John, I am not familiar with your scholarship; I hope you're an exception, but I don't know. I name names all the time: Simon Critchley (I've even written about his intro to Continental philosophy on the blog); Babette Babich and Kelly Oliver, among other SPEPPies, who purport to work on Nietzsche. How many names do you want? And then there are the SPEP programs, like Stony Brook and Emory and Penn State, and the graduates they produce. I've read lots of those files, and gotten to know some of those people. There are occasional exceptions, but it's amazing how poor the training is, and how much innate talent goes wasted because of it. It's really quite unfortunate. If SPEP weren't so busy ghettoizing the Continental traditions, some of these people would have been able to do good work.

John Protevi

Well, as there are by some counts 2500 SPEP members, naming three of them risks a charge of hasty generalization, no? But let's say there are only 1000 core members. Why slander all of them when you don't like the work of some of them?
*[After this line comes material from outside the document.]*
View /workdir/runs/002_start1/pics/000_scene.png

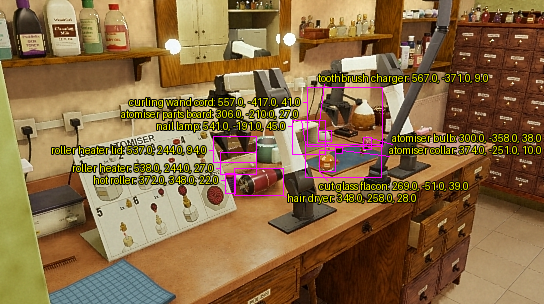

So I'm asking you straightforwardly here, as a matter of collegiality and professionalism, to stop referring to the quality of work of "SPEP" as a group, as it doesn't seem possible for you or anyone else for that matter to have systematically worked through a big enough sample to allow for a responsible use of the group name. Specificity rather than generalization is called for here I think.

Brian

John, it is an apt generalization, one borne out by 9 out of 10 examples I come across (I'm being conservative).

SPEP abandoned the road of collegiality and professionalism a long time ago. As an organization it does enormous damage to the traditions in philosophy in which I have a strong interest.

John Protevi

9 out of 10 of the ones you "come across"? What are you, the Crest dentists survey guy?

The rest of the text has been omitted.